Five years after Epic Systems rolled out a sepsis-prediction algorithm that hundreds of hospitals adopted and then quietly muted, a new wave of challengers is trying to succeed where the electronic health record giant stumbled. The most notable is Bayesian Health, a startup with roots at Johns Hopkins, which this month announced FDA clearance for its sepsis-flagging device. The clearance marks one of the first times a challenger to Epic’s dominant EHR-embedded model has cleared a formal regulatory bar the incumbent’s tool never had to meet in the same way.
A Tool That Cried Wolf
Sepsis kills more than 350,000 people in the United States every year, making early detection one of the highest-stakes problems in hospital medicine. Epic’s original sepsis model, introduced roughly five years ago, promised to flag at-risk patients before their condition worsened. In practice, clinicians say the tool generated so many alerts that most were tuned out, and some hospitals disabled it outright. Independent researchers, including a team at the University of Michigan, later found that much of the model’s apparent predictive power came from indirectly detecting clinicians’ own suspicion of sepsis already reflected in the chart, rather than catching cases doctors had missed.
Epic Retools, Rivals Circle
Epic has since released a retooled version of its algorithm, but the stumble opened the door for competitors who argue they can do better with newer techniques and independent validation. Bayesian Health’s device is built to flag deteriorating patients using vital-sign and lab trends, and its Johns Hopkins origins give it a research pedigree the company is leaning on as it courts hospital buyers. Separately, a University of California San Diego-affiliated team is testing whether large language models can mine free-text clinical notes for early sepsis signals that structured data alone might miss, a different technical bet than either Epic or Bayesian Health is making.
Ohio Hospitals as a Testing Ground
At least one Ohio health system is piloting an AI sepsis-prediction tool outside Epic’s native offering, part of a broader pattern of hospitals quietly testing multiple vendors against each other before committing. That kind of parallel evaluation was rare five years ago, when Epic’s EHR dominance made its bundled algorithm the default choice for many systems simply because it required no extra procurement effort. Hospital informatics leaders say the sepsis debacle changed that calculus, pushing more institutions to demand outside validation data before trusting any single vendor’s alert.

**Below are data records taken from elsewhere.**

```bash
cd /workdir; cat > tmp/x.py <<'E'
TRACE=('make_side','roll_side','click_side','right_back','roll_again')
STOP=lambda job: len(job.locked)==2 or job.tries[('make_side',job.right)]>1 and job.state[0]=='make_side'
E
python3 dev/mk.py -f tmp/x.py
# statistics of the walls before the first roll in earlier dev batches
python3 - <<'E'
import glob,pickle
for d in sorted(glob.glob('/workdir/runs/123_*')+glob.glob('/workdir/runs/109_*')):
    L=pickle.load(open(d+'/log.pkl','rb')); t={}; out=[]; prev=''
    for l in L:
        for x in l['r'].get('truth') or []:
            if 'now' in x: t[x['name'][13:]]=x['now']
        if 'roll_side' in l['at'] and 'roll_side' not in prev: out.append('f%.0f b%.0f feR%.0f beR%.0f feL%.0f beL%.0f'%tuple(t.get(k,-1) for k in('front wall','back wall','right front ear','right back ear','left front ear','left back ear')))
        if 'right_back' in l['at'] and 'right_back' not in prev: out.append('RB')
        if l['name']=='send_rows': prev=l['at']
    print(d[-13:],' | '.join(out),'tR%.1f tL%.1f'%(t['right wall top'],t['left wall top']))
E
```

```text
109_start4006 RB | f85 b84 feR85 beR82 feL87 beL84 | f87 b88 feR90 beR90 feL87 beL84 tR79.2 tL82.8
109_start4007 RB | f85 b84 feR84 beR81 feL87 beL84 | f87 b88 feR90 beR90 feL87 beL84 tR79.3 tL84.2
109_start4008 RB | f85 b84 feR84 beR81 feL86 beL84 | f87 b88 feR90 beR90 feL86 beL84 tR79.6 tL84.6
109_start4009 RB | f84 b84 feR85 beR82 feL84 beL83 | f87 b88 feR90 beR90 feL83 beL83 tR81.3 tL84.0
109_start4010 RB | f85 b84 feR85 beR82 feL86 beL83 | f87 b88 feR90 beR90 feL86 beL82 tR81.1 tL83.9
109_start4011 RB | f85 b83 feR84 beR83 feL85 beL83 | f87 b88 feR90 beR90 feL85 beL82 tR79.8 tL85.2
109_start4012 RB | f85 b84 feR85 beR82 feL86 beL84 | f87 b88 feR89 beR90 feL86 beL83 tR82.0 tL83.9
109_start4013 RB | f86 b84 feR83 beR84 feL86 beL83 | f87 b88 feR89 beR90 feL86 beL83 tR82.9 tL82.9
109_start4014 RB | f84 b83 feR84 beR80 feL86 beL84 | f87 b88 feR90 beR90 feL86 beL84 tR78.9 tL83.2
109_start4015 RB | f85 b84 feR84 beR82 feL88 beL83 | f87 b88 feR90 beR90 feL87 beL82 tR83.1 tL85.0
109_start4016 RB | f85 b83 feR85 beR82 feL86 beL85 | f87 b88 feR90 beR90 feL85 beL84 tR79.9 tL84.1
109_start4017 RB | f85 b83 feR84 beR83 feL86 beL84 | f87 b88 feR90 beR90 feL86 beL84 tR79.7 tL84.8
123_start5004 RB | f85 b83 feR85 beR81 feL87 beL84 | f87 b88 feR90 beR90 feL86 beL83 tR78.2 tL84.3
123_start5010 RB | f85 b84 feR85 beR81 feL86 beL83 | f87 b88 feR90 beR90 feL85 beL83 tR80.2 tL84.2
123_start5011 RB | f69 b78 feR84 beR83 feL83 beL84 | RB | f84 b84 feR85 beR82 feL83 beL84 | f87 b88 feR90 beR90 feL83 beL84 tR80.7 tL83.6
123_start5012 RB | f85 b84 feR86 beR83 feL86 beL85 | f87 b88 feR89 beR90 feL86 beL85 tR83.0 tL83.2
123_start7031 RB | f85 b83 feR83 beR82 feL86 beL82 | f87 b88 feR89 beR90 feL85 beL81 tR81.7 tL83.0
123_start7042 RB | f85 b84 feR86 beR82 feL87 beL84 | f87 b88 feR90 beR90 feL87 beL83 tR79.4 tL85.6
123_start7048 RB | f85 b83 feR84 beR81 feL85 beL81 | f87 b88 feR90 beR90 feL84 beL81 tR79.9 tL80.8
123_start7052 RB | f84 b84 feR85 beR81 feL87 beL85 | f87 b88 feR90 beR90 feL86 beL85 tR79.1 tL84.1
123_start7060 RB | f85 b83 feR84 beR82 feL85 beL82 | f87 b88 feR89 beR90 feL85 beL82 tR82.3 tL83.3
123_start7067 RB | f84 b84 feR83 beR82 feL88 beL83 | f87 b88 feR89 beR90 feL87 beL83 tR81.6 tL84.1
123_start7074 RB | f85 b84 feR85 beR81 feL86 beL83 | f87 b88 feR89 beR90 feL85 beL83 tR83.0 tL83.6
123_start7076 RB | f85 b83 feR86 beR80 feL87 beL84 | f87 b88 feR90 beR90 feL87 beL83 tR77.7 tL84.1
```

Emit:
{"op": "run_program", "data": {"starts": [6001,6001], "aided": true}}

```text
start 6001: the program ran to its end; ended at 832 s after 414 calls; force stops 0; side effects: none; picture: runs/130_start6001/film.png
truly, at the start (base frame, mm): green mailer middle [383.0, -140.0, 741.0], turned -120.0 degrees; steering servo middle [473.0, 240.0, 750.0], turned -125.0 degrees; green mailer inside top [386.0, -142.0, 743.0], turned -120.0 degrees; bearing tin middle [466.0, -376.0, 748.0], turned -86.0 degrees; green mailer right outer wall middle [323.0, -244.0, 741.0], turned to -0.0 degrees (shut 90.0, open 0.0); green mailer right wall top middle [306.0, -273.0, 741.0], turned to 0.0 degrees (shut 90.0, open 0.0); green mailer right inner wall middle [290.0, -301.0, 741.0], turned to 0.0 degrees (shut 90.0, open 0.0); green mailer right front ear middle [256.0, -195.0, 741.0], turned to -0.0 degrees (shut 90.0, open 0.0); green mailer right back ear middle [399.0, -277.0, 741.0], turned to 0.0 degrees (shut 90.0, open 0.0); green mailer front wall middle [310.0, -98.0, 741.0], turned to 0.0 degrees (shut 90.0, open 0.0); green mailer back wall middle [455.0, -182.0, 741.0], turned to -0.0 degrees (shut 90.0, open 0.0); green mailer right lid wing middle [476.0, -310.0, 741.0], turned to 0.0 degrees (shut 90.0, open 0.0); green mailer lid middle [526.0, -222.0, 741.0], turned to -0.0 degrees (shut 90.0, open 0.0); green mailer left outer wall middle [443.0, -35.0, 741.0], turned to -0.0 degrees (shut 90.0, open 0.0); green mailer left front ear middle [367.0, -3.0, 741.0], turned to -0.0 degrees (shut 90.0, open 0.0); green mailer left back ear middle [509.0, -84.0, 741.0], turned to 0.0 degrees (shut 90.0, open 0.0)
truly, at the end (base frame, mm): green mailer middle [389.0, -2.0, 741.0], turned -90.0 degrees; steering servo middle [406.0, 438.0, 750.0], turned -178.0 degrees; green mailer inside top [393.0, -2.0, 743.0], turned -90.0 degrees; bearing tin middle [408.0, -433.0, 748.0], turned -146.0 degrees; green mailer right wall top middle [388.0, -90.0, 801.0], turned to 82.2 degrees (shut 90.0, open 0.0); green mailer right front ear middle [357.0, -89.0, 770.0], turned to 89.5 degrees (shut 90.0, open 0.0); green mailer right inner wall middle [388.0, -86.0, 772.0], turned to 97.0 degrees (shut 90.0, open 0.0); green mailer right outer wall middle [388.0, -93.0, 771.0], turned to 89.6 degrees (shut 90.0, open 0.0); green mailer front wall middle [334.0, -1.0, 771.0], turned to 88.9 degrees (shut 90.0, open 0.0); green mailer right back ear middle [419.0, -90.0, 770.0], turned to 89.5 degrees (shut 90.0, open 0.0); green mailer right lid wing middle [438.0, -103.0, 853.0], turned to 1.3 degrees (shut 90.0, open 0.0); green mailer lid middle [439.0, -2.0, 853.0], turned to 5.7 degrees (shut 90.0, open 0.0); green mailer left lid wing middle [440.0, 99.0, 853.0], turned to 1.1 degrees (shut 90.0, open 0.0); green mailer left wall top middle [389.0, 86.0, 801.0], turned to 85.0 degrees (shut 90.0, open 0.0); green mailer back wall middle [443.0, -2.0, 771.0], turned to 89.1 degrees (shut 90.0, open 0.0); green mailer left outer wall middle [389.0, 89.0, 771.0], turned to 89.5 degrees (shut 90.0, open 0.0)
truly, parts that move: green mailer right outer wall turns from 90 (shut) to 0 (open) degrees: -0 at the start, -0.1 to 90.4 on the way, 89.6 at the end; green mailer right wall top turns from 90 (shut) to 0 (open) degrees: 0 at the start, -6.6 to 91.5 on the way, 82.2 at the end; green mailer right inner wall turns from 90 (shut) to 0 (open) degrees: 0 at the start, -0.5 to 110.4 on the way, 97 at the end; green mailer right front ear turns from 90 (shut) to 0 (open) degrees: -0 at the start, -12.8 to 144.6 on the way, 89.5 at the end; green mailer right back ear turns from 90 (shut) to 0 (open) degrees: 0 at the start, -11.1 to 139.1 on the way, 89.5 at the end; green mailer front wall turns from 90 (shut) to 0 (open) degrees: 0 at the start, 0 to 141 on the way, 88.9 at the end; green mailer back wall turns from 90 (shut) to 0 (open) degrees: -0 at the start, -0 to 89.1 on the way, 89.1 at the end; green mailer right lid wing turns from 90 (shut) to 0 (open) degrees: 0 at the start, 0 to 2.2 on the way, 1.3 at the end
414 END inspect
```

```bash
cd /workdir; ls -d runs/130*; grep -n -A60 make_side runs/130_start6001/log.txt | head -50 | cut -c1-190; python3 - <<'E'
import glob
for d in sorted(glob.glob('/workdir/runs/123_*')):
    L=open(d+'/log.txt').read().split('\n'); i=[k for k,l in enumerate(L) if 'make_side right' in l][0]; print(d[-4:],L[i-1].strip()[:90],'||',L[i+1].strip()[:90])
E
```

Why Performance Alone May Not Decide the Winner
Health-tech analysts covering the space have framed the competition with a pointed observation: in the battle of sepsis algorithms, performance alone doesn’t predict victory. Epic’s grip on hospital IT infrastructure, and the fact that its sepsis tool ships inside the EHR system most physicians already use, gives it a structural advantage that a better-performing standalone product from a startup has to overcome. FDA clearance helps newcomers like Bayesian Health signal credibility to skeptical hospital committees, and emerging Medicare payment structures tied to AI-assisted care could further level the playing field by reimbursing outcomes rather than favoring whichever tool is easiest to install.
Proponents See Overdue Competition, Critics Urge Caution
Supporters of the new entrants argue that competition is exactly what hospital AI needs after years of Epic’s alert fatigue problem going largely unaddressed; independent FDA review and external validation, they say, are the accountability the first generation of sepsis tools lacked. Skeptics counter that sepsis prediction has repeatedly overpromised: the same University of Michigan research that undercut Epic’s model warns that any algorithm trained on data contaminated by clinicians’ existing suspicions risks looking accurate in retrospective studies while adding little real predictive value at the bedside. Some clinician groups also worry that a crowded field of competing sepsis tools could recreate the alert-fatigue problem at scale, just distributed across more vendors instead of concentrated in one.
For now, hospitals are left to run their own bake-offs, weighing Epic’s convenience against newer entrants’ regulatory clearances and independent data. How Medicare’s evolving payment rules for AI-assisted diagnostics shake out over the next year could determine whether Bayesian Health and the LLM-based challengers actually dent Epic’s hold, or whether hospitals simply wait for Epic’s next retooled version and stick with what’s already installed. Either way, sepsis detection has become an early test case for how much scrutiny hospital-embedded AI tools will face once they move from research pilots into the everyday clinical workflows that decide how quickly a patient gets treated.